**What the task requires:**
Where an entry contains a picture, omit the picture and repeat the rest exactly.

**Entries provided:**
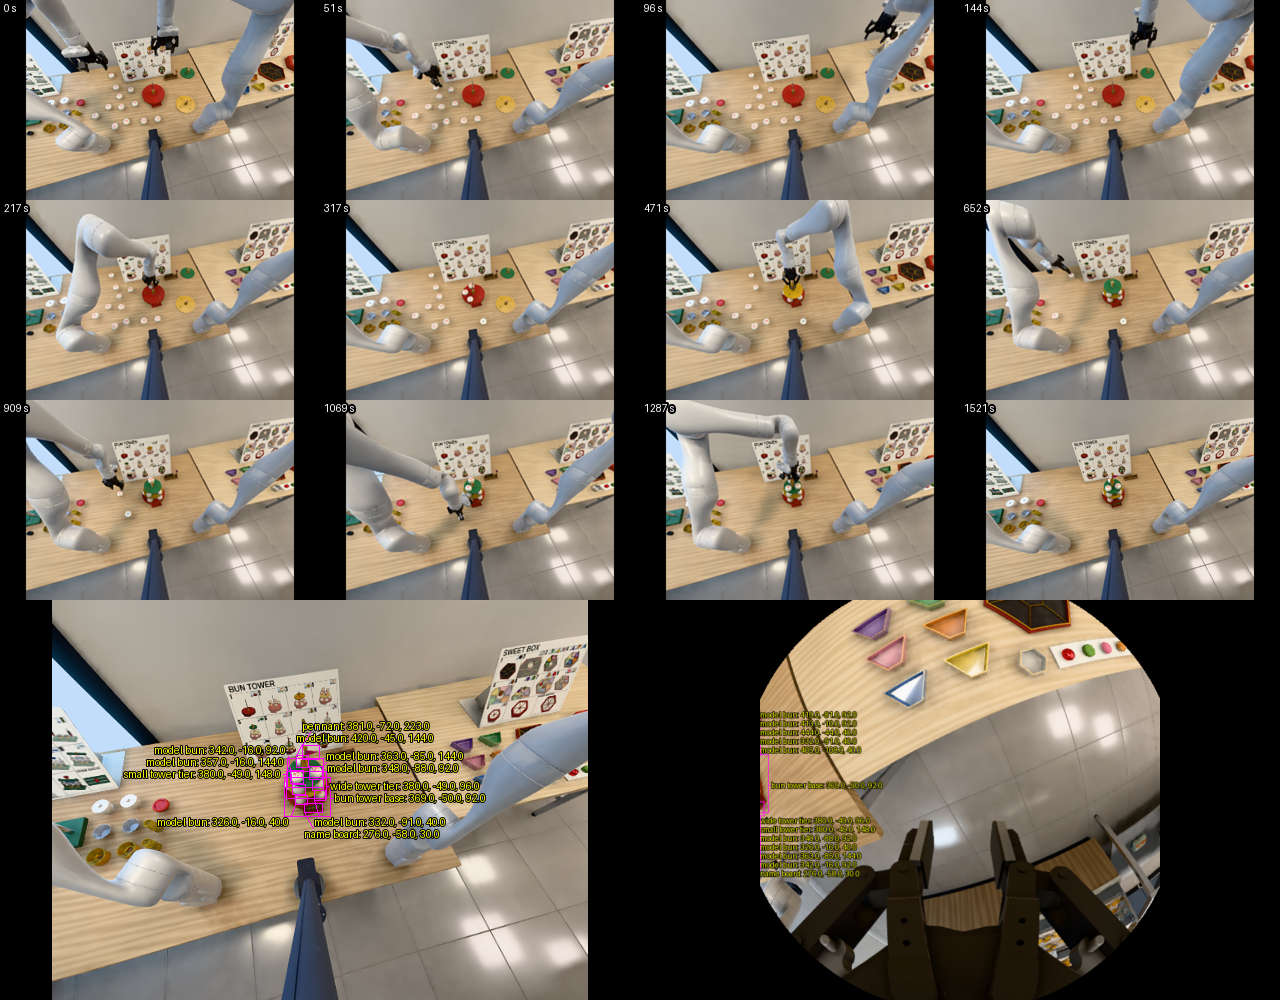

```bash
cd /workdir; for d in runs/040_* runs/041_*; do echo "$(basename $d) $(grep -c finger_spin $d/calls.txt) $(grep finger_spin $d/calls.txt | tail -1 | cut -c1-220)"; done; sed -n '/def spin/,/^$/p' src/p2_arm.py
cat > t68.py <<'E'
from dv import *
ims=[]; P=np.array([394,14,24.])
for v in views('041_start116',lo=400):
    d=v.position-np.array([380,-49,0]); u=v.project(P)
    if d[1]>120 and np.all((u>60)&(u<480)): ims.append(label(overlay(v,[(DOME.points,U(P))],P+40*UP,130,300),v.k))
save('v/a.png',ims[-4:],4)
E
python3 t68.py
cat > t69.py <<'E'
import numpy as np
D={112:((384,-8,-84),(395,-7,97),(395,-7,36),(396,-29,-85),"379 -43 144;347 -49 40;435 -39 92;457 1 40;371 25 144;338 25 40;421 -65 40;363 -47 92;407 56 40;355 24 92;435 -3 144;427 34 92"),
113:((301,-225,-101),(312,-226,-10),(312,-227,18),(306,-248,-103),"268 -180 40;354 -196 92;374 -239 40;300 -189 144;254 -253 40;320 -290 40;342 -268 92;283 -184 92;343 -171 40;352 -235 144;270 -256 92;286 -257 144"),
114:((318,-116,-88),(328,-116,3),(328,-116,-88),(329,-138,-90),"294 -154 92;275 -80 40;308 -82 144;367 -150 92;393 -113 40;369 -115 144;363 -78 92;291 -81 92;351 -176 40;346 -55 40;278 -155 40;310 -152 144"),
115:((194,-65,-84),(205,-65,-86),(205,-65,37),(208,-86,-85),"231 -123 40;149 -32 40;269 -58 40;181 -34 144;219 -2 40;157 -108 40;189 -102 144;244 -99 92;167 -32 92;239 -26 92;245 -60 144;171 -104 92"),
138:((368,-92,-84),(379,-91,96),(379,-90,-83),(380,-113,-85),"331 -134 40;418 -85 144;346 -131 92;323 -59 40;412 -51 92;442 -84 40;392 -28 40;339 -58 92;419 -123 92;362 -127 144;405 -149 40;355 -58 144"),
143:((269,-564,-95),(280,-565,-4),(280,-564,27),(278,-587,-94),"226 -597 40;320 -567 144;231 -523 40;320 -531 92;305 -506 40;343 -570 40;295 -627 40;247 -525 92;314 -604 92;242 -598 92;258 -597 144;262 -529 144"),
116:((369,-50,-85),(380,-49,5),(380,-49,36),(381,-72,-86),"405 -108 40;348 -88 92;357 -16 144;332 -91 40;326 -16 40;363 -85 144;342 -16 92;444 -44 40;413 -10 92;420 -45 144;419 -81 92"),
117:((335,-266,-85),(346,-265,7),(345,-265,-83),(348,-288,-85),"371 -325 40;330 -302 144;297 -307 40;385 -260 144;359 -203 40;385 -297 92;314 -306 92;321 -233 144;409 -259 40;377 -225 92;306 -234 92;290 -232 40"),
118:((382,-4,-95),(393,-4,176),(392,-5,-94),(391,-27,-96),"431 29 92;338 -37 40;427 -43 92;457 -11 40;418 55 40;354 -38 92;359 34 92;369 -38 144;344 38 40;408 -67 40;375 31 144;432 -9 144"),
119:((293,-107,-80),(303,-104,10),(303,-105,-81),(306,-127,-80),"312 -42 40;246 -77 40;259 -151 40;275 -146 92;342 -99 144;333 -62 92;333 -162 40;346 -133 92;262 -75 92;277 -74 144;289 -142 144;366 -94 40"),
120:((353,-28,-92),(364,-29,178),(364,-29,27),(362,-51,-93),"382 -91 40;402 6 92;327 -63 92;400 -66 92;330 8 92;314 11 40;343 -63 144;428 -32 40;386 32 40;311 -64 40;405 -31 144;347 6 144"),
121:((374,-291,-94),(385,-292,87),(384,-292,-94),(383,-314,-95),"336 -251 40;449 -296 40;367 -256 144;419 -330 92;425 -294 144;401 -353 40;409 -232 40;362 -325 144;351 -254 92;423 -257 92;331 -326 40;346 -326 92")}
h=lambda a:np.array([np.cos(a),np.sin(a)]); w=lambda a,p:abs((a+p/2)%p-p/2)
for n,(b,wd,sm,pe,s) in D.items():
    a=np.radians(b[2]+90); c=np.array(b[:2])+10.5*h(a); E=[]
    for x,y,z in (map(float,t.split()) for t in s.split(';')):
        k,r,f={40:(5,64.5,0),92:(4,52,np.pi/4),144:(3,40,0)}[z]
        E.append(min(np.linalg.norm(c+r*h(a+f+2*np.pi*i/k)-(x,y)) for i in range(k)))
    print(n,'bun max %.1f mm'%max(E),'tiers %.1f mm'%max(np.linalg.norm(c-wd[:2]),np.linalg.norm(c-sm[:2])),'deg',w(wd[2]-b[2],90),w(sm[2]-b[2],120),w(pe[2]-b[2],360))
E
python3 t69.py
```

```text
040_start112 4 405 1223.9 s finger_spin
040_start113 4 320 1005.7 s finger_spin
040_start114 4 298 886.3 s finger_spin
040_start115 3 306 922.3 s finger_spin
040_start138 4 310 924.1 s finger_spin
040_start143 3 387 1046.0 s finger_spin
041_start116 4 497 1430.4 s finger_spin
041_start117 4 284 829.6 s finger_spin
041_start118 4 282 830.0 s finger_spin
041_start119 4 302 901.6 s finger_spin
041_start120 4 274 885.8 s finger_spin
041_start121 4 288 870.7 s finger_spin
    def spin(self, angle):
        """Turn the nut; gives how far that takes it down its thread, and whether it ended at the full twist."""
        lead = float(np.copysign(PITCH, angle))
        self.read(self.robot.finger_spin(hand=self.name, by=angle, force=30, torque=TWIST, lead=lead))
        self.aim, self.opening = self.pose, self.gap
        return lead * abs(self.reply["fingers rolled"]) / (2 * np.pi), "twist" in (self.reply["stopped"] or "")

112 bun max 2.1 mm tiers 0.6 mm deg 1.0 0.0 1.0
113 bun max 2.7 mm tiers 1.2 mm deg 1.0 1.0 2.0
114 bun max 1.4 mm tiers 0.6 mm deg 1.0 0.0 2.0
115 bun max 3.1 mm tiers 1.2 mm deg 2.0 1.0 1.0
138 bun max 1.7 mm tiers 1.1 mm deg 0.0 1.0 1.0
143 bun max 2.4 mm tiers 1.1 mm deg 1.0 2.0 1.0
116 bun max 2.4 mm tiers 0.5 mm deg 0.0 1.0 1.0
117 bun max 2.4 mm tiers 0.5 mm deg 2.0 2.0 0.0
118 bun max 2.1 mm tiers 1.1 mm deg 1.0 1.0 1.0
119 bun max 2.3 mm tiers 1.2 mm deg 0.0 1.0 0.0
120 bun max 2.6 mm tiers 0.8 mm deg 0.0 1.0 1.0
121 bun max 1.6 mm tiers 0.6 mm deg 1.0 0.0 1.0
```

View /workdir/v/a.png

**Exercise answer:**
```bash
cd /workdir; for d in runs/040_* runs/041_*; do echo "$(basename $d) $(grep -c finger_spin $d/calls.txt) $(grep finger_spin $d/calls.txt | tail -1 | cut -c1-220)"; done; sed -n '/def spin/,/^$/p' src/p2_arm.py
cat > t68.py <<'E'
from dv import *
ims=[]; P=np.array([394,14,24.])
for v in views('041_start116',lo=400):
    d=v.position-np.array([380,-49,0]); u=v.project(P)
    if d[1]>120 and np.all((u>60)&(u<480)): ims.append(label(overlay(v,[(DOME.points,U(P))],P+40*UP,130,300),v.k))
save('v/a.png',ims[-4:],4)
E
python3 t68.py
cat > t69.py <<'E'
import numpy as np
D={112:((384,-8,-84),(395,-7,97),(395,-7,36),(396,-29,-85),"379 -43 144;347 -49 40;435 -39 92;457 1 40;371 25 144;338 25 40;421 -65 40;363 -47 92;407 56 40;355 24 92;435 -3 144;427 34 92"),
113:((301,-225,-101),(312,-226,-10),(312,-227,18),(306,-248,-103),"268 -180 40;354 -196 92;374 -239 40;300 -189 144;254 -253 40;320 -290 40;342 -268 92;283 -184 92;343 -171 40;352 -235 144;270 -256 92;286 -257 144"),
114:((318,-116,-88),(328,-116,3),(328,-116,-88),(329,-138,-90),"294 -154 92;275 -80 40;308 -82 144;367 -150 92;393 -113 40;369 -115 144;363 -78 92;291 -81 92;351 -176 40;346 -55 40;278 -155 40;310 -152 144"),
115:((194,-65,-84),(205,-65,-86),(205,-65,37),(208,-86,-85),"231 -123 40;149 -32 40;269 -58 40;181 -34 144;219 -2 40;157 -108 40;189 -102 144;244 -99 92;167 -32 92;239 -26 92;245 -60 144;171 -104 92"),
138:((368,-92,-84),(379,-91,96),(379,-90,-83),(380,-113,-85),"331 -134 40;418 -85 144;346 -131 92;323 -59 40;412 -51 92;442 -84 40;392 -28 40;339 -58 92;419 -123 92;362 -127 144;405 -149 40;355 -58 144"),
143:((269,-564,-95),(280,-565,-4),(280,-564,27),(278,-587,-94),"226 -597 40;320 -567 144;231 -523 40;320 -531 92;305 -506 40;343 -570 40;295 -627 40;247 -525 92;314 -604 92;242 -598 92;258 -597 144;262 -529 144"),
116:((369,-50,-85),(380,-49,5),(380,-49,36),(381,-72,-86),"405 -108 40;348 -88 92;357 -16 144;332 -91 40;326 -16 40;363 -85 144;342 -16 92;444 -44 40;413 -10 92;420 -45 144;419 -81 92"),
117:((335,-266,-85),(346,-265,7),(345,-265,-83),(348,-288,-85),"371 -325 40;330 -302 144;297 -307 40;385 -260 144;359 -203 40;385 -297 92;314 -306 92;321 -233 144;409 -259 40;377 -225 92;306 -234 92;290 -232 40"),
118:((382,-4,-95),(393,-4,176),(392,-5,-94),(391,-27,-96),"431 29 92;338 -37 40;427 -43 92;457 -11 40;418 55 40;354 -38 92;359 34 92;369 -38 144;344 38 40;408 -67 40;375 31 144;432 -9 144"),
119:((293,-107,-80),(303,-104,10),(303,-105,-81),(306,-127,-80),"312 -42 40;246 -77 40;259 -151 40;275 -146 92;342 -99 144;333 -62 92;333 -162 40;346 -133 92;262 -75 92;277 -74 144;289 -142 144;366 -94 40"),
120:((353,-28,-92),(364,-29,178),(364,-29,27),(362,-51,-93),"382 -91 40;402 6 92;327 -63 92;400 -66 92;330 8 92;314 11 40;343 -63 144;428 -32 40;386 32 40;311 -64 40;405 -31 144;347 6 144"),
121:((374,-291,-94),(385,-292,87),(384,-292,-94),(383,-314,-95),"336 -251 40;449 -296 40;367 -256 144;419 -330 92;425 -294 144;401 -353 40;409 -232 40;362 -325 144;351 -254 92;423 -257 92;331 -326 40;346 -326 92")}
h=lambda a:np.array([np.cos(a),np.sin(a)]); w=lambda a,p:abs((a+p/2)%p-p/2)
for n,(b,wd,sm,pe,s) in D.items():
    a=np.radians(b[2]+90); c=np.array(b[:2])+10.5*h(a); E=[]
    for x,y,z in (map(float,t.split()) for t in s.split(';')):
        k,r,f={40:(5,64.5,0),92:(4,52,np.pi/4),144:(3,40,0)}[z]
        E.append(min(np.linalg.norm(c+r*h(a+f+2*np.pi*i/k)-(x,y)) for i in range(k)))
    print(n,'bun max %.1f mm'%max(E),'tiers %.1f mm'%max(np.linalg.norm(c-wd[:2]),np.linalg.norm(c-sm[:2])),'deg',w(wd[2]-b[2],90),w(sm[2]-b[2],120),w(pe[2]-b[2],360))
E
python3 t69.py
```

```text
040_start112 4 405 1223.9 s finger_spin
040_start113 4 320 1005.7 s finger_spin
040_start114 4 298 886.3 s finger_spin
040_start115 3 306 922.3 s finger_spin
040_start138 4 310 924.1 s finger_spin
040_start143 3 387 1046.0 s finger_spin
041_start116 4 497 1430.4 s finger_spin
041_start117 4 284 829.6 s finger_spin
041_start118 4 282 830.0 s finger_spin
041_start119 4 302 901.6 s finger_spin
041_start120 4 274 885.8 s finger_spin
041_start121 4 288 870.7 s finger_spin
    def spin(self, angle):
        """Turn the nut; gives how far that takes it down its thread, and whether it ended at the full twist."""
        lead = float(np.copysign(PITCH, angle))
        self.read(self.robot.finger_spin(hand=self.name, by=angle, force=30, torque=TWIST, lead=lead))
        self.aim, self.opening = self.pose, self.gap
        return lead * abs(self.reply["fingers rolled"]) / (2 * np.pi), "twist" in (self.reply["stopped"] or "")

112 bun max 2.1 mm tiers 0.6 mm deg 1.0 0.0 1.0
113 bun max 2.7 mm tiers 1.2 mm deg 1.0 1.0 2.0
114 bun max 1.4 mm tiers 0.6 mm deg 1.0 0.0 2.0
115 bun max 3.1 mm tiers 1.2 mm deg 2.0 1.0 1.0
138 bun max 1.7 mm tiers 1.1 mm deg 0.0 1.0 1.0
143 bun max 2.4 mm tiers 1.1 mm deg 1.0 2.0 1.0
116 bun max 2.4 mm tiers 0.5 mm deg 0.0 1.0 1.0
117 bun max 2.4 mm tiers 0.5 mm deg 2.0 2.0 0.0
118 bun max 2.1 mm tiers 1.1 mm deg 1.0 1.0 1.0
119 bun max 2.3 mm tiers 1.2 mm deg 0.0 1.0 0.0
120 bun max 2.6 mm tiers 0.8 mm deg 0.0 1.0 1.0
121 bun max 1.6 mm tiers 0.6 mm deg 1.0 0.0 1.0
```

View /workdir/v/a.png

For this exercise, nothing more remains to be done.